In tour fra i prelibati formaggi della Barbagia

Insieme al pane e alla carne, il formaggio è probabilmente l’alimento più consumato e prelibato della Barbagia, la zona più “vera” e selvaggia della Sardegna. Quella che gli Antichi Romani definivano “la terra dei barbari”, era un’unica, misteriosa landa, fatta di montagne, grotte nascoste, selve impenetrabili e gole profonde; la morfologia di queste terre è caratterizzata dai massicci più imponenti della Sardegna: il Gennargentu la cui vetta, chiamata punta La Marmora, raggiunge i 1834 metri, e il Supramonte, che con monte Corrasi si attesta a 1463 metri.

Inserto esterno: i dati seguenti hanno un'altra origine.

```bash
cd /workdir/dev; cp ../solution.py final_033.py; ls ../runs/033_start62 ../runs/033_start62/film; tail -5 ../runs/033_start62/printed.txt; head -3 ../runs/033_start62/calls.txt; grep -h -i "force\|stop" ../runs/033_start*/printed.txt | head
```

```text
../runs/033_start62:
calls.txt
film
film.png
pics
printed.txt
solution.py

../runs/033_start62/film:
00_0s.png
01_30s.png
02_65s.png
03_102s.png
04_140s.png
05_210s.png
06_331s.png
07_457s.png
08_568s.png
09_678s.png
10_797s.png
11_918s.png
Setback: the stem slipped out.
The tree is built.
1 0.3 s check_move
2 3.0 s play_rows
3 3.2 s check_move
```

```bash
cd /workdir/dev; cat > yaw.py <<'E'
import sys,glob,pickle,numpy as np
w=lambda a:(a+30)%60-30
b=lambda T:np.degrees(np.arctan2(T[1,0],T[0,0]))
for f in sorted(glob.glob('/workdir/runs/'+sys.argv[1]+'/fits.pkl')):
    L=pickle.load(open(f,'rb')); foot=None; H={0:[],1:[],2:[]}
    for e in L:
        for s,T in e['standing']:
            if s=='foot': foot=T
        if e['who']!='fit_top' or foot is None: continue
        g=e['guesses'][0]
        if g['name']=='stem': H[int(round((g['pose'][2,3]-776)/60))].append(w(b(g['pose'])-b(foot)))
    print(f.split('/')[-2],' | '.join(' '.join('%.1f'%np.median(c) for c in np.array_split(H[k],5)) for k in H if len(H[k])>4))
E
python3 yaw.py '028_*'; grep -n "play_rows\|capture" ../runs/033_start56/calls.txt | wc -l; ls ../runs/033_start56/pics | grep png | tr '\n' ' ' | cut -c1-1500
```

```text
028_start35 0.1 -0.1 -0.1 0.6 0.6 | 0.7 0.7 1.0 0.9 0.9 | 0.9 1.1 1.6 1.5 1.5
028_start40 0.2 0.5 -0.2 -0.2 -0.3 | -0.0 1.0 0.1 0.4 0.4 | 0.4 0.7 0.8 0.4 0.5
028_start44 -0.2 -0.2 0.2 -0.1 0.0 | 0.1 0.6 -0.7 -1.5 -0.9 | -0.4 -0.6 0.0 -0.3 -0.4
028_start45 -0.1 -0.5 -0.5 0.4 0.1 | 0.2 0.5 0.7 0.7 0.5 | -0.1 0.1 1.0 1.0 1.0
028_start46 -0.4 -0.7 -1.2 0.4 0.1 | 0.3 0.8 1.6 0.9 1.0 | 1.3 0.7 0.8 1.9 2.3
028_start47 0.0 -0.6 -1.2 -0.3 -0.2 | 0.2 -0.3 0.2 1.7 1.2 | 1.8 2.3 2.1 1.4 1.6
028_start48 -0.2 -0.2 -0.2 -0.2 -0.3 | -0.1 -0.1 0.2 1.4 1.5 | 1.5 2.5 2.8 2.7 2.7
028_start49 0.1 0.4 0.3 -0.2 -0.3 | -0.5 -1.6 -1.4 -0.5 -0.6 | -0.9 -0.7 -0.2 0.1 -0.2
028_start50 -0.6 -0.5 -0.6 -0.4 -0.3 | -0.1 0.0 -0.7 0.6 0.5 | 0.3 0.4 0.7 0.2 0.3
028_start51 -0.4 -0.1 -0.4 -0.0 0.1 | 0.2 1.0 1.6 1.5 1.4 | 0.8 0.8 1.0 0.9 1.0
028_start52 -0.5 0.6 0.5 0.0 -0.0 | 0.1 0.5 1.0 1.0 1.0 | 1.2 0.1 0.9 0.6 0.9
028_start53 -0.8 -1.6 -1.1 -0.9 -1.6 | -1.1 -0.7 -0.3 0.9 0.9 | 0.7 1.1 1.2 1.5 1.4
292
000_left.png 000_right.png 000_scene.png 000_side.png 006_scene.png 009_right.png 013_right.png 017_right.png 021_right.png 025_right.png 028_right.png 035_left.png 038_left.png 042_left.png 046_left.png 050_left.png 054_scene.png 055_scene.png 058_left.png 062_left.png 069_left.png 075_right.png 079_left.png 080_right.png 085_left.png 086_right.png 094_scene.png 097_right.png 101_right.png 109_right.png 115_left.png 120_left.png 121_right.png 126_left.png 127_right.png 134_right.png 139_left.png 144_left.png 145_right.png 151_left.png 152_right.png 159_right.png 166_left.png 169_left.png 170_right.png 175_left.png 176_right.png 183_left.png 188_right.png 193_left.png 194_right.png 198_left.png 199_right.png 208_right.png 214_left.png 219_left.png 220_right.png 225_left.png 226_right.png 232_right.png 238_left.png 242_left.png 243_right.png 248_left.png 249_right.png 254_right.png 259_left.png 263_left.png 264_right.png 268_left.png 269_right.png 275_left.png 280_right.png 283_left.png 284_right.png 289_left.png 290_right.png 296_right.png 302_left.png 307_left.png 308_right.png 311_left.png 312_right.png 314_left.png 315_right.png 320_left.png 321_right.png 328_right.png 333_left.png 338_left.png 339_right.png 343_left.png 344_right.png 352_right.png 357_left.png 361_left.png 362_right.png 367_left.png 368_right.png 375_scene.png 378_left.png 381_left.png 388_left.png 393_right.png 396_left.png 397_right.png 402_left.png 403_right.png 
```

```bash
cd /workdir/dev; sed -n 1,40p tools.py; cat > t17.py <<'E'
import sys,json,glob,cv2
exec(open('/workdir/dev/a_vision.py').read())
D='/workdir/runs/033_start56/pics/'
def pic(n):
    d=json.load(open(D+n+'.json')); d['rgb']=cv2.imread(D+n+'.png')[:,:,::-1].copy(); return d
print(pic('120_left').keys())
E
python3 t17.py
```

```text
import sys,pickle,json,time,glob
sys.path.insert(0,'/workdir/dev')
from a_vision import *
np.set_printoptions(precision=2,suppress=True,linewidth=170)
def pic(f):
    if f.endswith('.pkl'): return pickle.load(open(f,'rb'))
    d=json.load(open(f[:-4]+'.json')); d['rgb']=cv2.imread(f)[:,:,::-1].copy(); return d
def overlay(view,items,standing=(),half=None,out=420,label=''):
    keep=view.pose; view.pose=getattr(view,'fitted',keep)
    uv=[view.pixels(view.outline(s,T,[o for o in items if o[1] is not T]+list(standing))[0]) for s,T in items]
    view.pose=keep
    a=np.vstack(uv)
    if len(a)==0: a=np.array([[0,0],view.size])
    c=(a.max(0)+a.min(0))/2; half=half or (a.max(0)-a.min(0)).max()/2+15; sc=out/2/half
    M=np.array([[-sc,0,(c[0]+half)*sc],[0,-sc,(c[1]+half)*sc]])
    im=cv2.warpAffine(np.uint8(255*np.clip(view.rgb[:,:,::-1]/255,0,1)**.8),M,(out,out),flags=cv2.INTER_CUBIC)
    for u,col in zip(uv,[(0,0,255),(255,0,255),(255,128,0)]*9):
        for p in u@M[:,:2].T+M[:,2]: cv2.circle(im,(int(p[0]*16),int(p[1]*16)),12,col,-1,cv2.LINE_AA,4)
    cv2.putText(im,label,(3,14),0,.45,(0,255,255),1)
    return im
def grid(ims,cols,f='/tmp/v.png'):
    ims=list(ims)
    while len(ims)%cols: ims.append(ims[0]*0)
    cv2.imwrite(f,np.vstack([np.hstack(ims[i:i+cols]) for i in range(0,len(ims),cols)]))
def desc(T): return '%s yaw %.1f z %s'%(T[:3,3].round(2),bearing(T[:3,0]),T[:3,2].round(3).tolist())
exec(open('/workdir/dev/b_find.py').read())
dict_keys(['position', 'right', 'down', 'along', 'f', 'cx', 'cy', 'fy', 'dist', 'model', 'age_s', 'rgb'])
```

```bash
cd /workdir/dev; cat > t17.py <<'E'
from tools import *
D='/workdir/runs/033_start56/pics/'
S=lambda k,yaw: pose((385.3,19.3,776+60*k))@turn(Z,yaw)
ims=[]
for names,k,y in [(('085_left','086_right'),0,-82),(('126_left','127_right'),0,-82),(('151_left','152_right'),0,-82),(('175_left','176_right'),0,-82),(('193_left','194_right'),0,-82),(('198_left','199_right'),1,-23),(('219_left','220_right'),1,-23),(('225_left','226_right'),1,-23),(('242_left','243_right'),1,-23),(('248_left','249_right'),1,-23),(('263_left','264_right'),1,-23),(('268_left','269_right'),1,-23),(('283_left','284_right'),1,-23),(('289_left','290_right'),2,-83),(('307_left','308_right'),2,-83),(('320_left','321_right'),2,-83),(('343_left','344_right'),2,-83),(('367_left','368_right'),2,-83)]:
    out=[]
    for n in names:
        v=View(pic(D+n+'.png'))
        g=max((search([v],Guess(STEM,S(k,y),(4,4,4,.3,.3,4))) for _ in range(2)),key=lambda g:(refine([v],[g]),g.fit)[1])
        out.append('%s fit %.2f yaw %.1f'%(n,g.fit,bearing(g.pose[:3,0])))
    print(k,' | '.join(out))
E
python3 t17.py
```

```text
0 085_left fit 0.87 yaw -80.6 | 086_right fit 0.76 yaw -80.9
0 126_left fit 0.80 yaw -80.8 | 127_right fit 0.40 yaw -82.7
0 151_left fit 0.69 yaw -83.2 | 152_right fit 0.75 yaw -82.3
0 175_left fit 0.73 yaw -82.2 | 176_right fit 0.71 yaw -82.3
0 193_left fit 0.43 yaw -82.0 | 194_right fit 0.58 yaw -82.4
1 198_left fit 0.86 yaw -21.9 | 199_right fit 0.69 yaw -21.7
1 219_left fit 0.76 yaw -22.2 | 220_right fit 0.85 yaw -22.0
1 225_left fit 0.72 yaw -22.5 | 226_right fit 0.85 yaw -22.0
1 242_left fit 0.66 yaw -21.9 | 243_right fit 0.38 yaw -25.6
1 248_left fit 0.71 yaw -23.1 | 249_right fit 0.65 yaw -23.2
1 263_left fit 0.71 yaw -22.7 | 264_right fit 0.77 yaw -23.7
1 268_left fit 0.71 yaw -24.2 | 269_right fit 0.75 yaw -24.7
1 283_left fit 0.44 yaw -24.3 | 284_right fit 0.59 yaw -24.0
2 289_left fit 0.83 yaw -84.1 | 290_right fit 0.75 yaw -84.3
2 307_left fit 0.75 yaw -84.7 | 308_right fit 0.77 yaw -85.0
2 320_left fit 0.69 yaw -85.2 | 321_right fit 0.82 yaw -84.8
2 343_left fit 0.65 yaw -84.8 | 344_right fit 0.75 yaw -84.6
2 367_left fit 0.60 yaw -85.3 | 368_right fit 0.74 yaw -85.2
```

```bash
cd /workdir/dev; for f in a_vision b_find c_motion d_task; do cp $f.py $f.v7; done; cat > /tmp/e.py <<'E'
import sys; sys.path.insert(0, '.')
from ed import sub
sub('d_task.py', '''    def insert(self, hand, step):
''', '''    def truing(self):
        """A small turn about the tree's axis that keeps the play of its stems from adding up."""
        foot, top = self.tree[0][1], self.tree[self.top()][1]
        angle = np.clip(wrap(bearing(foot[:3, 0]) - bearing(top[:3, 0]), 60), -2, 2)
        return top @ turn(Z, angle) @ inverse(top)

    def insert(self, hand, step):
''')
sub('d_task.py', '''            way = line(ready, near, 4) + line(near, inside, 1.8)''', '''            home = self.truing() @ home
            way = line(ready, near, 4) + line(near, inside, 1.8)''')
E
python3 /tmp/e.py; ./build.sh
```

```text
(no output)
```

E così un viaggio alla scoperta della Barbagia non può prescindere dalla conoscenza dei suoi formaggi, prodotti da tempo immemorabile ed esportato da diversi consorzi in tutto il mondo. Quello più conosciuto è sicuramente il pecorino sardo, un formaggio semicotto di consistenza morbida ma compatta; esistono anche pecorini stagionati, dai quali si ricava spesso l’illegale formaggio con i vermi. Tra i formaggi vaccini è obbligatorio assaggiare la taedda, una sorta di provola che arrostita risulta essere una vera leccornia. Tra i cagli, sa frùe viene solitamente servita con pomodori, e allo stesso modo si usa la Merca, un salatissimo formaggio fresco. Il formaggio trova svariati utilizzi in cucina, sia come condimento per la pasta, sia come piatto unico da assaporare durante il pasto, come la ricotta servita su una foglia di lattuga e cosparsa di miele, sia nella preparazione di dolci. La casadina invece è un tortino con formaggio pecorino, mentre la famosissima seada una specie d’enorme raviolo ripieno di formaggio che, dopo essere stato fritto, viene servito con il miele o con lo zucchero.